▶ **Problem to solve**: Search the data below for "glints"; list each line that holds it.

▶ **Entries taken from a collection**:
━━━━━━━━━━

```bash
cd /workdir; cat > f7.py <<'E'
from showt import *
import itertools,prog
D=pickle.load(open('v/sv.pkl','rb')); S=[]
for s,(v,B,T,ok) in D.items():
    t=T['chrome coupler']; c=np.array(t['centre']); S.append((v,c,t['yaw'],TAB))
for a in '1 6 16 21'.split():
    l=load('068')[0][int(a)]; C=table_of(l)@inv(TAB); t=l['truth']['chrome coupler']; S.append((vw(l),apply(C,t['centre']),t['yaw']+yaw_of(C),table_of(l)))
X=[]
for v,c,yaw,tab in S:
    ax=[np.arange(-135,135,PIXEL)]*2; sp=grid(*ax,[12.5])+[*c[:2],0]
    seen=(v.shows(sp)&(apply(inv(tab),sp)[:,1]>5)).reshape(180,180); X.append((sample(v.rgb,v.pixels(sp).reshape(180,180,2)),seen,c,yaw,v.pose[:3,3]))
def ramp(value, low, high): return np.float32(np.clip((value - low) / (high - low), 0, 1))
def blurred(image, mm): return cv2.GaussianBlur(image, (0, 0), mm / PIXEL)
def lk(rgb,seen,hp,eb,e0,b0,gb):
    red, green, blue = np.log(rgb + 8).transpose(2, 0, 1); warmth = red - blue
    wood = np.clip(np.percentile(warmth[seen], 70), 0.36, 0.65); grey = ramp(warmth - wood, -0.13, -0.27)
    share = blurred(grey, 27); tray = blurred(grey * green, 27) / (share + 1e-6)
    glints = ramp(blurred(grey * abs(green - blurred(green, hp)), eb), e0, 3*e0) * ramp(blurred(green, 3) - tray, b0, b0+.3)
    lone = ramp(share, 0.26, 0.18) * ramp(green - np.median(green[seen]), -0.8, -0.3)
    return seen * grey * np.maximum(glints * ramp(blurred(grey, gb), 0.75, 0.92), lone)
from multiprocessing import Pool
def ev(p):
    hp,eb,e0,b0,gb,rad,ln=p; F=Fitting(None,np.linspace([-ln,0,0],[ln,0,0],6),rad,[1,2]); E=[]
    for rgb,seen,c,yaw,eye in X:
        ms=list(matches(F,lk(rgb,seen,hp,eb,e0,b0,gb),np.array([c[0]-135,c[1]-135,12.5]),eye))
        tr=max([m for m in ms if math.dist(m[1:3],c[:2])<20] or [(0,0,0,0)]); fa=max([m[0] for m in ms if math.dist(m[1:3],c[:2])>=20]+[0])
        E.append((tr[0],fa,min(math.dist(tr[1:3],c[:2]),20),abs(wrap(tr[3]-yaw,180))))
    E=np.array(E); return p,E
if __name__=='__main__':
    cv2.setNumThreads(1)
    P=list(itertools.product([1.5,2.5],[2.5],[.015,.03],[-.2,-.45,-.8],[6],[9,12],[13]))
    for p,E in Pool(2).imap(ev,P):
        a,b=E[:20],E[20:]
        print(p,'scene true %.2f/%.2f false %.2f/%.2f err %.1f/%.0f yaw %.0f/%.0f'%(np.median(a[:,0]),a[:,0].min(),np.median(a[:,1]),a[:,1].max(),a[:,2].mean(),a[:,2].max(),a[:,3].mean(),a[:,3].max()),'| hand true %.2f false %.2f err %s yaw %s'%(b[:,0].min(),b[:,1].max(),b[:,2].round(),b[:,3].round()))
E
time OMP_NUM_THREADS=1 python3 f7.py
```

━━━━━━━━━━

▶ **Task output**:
    glints = ramp(blurred(grey * abs(green - blurred(green, hp)), eb), e0, 3*e0) * ramp(blurred(green, 3) - tray, b0, b0+.3)
    return seen * grey * np.maximum(glints * ramp(blurred(grey, gb), 0.75, 0.92), lone)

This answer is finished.